The vectors $u_i$ and $x_i$ are the velocity and position, $\rho$ is the density, and $s_{ij}$ is the strain-rate tensor, which is expressed as follows:

$$s_{ij}=\frac{1}{2}\left(\frac{\partial u_i}{\partial x_j}+\frac{\partial u_j}{\partial x_i}\right)$$

(10)

Note that $s_{ji}=s_{ij}$.

Equation (9) is referred to as the RANS equation [35]. The quantity $-\rho \overline{u_i^{\prime }{u}_j^{\prime }}$ is known as the Reynolds stress tensor, and we denote it by $\rho {\tau }_{ij}$, where ${\tau }_{ij}$ is the specific Reynolds stress tensor given by:

$${\tau }_{ij}=-\overline{u_i^{\prime }{u}_j^{\prime }}$$

(11)

In this study, we assumed that we could simulate the flow of liquid water droplets and the gas phase (primarily air) in a transparent square tube using the Eulerian–Lagrangian (E-L) framework. This framework involved solving the continuity and Navier–Stokes equations (Equations (8) and (9)) for the continuous gas phase and Newton’s second law of motion for the individual liquid droplets. The advantages of this approach compared to Eulerian–Eulerian modeling techniques are substantial, as it provides a more detailed understanding of the behavior of discrete particles rather than focusing solely on continuous dynamics. Lagrangian tracking simplifies and reduces the cost of modeling a distribution of particle sizes or other properties of the dispersed phase, which would require separate treatment in the Eulerian technique. Despite its advantages, Eulerian–Lagrangian modeling has limitations. It can be computationally expensive because of the necessity to track a large number of individual particles or parcels, and its computational demands increase with the number of particles being tracked.

We represented the entire population of dispersed phases, specifically liquid droplets, with a reduced number of computational parcels. Each parcel consisted of particles assumed to be spherical, sharing identical properties such as diameter, velocity, density, and temperature. This approach facilitated the modeling of turbulent dispersion. Each parcel was treated as a source term integrated into the governing equations of mass, momentum, and energy at its specific location. Furthermore, we conducted a computational study to determine the optimal number of droplets within each parcel, which enabled us to assess its impact on droplet distribution.

The movement of water droplets was tracked using the Lagrangian multiphase model (LMP). Additionally, we assumed a spherical shape for the droplets, a valid assumption for droplets with a diameter less than 2 mm, as previously mentioned [36]. The NTC (no time counter) collision model was used to simulate the interaction between droplets that occurred during collisions and coalescence, in which colliding droplets stuck together to generate bigger diameter droplets. STAR-CCM+ used the NTC [37] and O’Rourke [38] collision models to identify and forecast the results of interactions between droplets.

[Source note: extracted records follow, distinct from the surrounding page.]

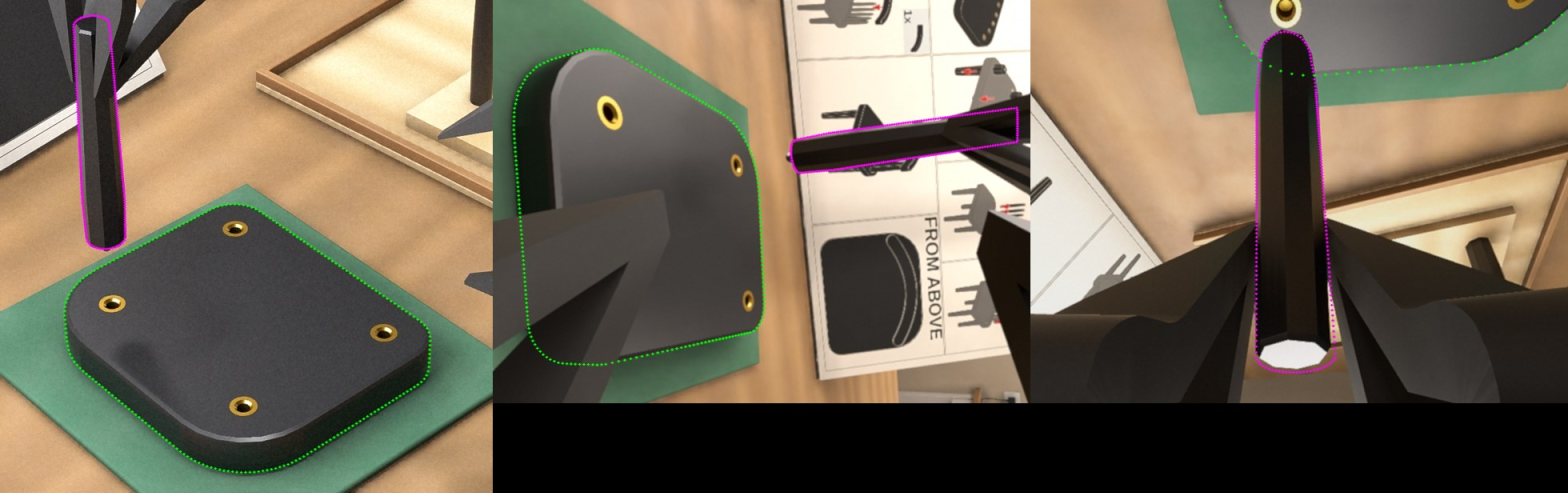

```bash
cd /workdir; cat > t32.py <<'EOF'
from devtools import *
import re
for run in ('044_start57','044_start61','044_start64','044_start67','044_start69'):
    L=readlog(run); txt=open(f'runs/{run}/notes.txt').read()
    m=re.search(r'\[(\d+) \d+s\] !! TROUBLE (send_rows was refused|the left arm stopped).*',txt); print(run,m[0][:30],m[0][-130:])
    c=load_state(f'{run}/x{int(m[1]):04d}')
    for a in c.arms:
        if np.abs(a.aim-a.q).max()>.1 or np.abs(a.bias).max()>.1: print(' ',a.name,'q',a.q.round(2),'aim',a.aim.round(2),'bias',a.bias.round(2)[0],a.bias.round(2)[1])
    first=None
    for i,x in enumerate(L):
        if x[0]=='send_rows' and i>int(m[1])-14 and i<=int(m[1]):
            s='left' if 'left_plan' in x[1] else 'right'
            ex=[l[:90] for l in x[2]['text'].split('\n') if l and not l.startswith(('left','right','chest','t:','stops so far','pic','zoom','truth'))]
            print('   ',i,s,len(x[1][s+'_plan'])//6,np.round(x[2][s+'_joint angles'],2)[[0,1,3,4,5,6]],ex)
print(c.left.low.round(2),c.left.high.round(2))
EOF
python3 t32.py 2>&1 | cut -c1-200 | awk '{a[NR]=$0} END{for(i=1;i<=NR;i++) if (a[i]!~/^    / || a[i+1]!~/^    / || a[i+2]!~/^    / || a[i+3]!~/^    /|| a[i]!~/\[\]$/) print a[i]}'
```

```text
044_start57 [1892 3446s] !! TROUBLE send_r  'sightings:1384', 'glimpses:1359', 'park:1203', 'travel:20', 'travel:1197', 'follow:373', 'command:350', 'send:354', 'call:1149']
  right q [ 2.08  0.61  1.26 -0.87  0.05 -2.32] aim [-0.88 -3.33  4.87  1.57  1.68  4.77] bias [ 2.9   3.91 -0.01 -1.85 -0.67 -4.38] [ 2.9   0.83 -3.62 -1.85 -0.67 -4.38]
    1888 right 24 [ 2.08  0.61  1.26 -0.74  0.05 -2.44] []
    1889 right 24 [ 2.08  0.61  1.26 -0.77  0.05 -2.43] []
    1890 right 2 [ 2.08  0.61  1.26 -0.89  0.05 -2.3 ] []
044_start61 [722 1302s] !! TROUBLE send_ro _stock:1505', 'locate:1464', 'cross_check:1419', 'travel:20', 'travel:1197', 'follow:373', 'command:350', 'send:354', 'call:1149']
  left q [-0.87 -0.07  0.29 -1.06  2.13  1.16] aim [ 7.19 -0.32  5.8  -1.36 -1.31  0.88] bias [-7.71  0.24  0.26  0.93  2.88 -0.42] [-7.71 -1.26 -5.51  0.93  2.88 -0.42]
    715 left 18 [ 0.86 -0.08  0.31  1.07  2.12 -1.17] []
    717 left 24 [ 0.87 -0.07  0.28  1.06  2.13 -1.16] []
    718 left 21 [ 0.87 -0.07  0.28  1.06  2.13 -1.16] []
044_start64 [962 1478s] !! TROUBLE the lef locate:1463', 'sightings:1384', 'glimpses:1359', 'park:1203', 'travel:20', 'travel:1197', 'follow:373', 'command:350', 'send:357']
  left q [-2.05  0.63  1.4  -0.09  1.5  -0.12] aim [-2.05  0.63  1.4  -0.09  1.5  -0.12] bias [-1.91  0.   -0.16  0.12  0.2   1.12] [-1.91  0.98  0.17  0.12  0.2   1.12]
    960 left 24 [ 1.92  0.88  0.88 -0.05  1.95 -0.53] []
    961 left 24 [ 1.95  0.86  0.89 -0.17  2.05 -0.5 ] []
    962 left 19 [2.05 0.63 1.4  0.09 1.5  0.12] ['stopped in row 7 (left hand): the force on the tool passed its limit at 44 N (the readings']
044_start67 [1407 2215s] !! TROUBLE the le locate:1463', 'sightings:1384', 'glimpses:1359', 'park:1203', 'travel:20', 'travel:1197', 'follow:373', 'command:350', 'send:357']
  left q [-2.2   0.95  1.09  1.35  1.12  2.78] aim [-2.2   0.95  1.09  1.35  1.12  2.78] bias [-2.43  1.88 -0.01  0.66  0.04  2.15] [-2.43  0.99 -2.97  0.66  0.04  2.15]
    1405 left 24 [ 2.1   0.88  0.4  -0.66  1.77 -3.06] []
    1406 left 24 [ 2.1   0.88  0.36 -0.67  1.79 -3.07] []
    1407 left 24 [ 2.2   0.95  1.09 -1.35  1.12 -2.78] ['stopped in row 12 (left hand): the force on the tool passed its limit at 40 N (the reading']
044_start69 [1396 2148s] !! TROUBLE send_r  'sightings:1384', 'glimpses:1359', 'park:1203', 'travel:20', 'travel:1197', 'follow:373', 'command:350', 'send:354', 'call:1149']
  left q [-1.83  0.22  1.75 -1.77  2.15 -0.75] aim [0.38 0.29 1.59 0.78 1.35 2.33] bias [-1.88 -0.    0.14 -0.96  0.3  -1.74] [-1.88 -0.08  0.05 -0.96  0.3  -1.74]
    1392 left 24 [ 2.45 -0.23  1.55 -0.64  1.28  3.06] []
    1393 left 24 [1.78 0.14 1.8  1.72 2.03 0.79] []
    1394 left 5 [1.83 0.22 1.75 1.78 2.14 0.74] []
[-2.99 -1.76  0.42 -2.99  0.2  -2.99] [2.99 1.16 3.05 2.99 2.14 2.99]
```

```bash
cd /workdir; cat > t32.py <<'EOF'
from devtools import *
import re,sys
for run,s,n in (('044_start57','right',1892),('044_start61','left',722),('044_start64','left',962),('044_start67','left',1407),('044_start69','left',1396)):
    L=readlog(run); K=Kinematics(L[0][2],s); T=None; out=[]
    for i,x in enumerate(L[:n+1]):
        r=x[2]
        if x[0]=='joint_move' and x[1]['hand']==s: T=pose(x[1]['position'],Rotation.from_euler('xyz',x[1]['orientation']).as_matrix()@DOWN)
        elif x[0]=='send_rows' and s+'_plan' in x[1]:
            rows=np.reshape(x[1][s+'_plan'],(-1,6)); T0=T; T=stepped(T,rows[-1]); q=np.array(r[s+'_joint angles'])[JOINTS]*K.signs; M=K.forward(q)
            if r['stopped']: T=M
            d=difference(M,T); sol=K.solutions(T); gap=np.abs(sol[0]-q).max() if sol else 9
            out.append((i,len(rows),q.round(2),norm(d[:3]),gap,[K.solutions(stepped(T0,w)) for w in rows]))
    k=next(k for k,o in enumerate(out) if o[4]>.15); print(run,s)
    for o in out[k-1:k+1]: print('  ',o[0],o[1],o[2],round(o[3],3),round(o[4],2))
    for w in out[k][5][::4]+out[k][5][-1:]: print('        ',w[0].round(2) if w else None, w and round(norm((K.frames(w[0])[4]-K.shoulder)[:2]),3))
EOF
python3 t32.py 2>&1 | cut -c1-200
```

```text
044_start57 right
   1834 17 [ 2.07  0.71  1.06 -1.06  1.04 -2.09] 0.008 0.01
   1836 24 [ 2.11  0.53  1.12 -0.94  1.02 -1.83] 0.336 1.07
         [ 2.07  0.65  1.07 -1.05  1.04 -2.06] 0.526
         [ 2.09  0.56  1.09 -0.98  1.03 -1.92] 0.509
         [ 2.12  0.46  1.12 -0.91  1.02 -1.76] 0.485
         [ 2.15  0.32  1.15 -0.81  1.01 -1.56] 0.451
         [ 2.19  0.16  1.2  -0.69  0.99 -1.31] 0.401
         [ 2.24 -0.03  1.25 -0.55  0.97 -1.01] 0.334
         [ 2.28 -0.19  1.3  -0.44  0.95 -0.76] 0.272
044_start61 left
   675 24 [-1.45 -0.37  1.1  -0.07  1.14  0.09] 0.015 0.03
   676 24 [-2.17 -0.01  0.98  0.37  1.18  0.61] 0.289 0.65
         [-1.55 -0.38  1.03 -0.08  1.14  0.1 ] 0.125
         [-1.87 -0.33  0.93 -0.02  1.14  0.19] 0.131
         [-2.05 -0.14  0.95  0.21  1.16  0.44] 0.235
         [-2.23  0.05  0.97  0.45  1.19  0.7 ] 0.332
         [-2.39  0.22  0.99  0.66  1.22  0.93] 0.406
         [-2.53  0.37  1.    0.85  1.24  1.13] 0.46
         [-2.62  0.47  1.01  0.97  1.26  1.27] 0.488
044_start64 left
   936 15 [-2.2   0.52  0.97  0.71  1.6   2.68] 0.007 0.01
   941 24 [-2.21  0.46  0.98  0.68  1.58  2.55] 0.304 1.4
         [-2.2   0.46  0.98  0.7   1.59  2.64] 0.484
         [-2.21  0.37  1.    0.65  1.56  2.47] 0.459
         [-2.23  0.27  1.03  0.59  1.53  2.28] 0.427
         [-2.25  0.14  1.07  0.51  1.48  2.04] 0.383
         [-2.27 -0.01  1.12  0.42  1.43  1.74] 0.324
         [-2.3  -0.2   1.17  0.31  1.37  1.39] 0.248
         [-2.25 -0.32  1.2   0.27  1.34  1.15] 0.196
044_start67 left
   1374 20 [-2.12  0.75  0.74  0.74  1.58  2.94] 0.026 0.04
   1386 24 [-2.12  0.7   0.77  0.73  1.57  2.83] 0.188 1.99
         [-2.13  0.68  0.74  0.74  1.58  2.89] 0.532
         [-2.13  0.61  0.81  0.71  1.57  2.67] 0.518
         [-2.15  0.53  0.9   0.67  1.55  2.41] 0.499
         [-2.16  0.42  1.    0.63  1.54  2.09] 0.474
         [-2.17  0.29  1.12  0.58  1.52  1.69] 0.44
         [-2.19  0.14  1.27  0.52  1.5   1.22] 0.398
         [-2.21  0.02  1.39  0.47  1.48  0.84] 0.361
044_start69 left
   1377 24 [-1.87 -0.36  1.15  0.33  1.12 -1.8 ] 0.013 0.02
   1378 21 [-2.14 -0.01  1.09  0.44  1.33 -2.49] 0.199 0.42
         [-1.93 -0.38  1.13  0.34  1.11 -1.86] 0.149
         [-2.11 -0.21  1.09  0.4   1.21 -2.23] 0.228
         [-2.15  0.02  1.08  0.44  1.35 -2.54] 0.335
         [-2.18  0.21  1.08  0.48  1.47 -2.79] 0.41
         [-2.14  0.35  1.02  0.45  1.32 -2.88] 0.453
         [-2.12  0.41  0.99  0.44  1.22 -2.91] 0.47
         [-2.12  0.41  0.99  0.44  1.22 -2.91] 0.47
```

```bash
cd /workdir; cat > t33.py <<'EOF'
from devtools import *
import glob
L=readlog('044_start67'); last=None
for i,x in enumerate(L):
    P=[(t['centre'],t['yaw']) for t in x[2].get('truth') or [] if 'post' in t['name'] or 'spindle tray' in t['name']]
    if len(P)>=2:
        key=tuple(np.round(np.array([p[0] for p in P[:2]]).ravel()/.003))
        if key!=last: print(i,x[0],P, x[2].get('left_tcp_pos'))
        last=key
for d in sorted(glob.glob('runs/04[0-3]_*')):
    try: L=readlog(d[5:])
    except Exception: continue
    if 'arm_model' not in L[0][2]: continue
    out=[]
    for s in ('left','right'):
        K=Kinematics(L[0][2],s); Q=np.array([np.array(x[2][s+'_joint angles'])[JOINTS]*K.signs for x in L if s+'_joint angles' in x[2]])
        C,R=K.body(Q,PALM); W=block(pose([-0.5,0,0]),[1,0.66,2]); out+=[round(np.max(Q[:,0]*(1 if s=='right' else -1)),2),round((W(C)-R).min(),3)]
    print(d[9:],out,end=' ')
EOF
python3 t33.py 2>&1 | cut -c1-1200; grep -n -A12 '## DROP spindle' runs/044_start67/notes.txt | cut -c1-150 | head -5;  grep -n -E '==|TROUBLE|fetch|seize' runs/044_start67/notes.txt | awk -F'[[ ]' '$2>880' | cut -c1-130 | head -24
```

In the uncoupled CFD solvers, each velocity component and the pressure field are computed independently based on the flow equations, without considering their mutual interactions. Subsequently, the calculated fields are adjusted to satisfy the continuity equation, and the updated fields are predicted using the SIMPLE algorithm [39]. This approach, known as the segregated approach, was consistently employed in all four simulation cases presented in this study. Boundary conditions provide information on how the flow within the region interacts with its surroundings to STAR-CCM+ solvers. For this study, two boundary conditions were covered: the wall boundary condition and the bottom pressure outlet.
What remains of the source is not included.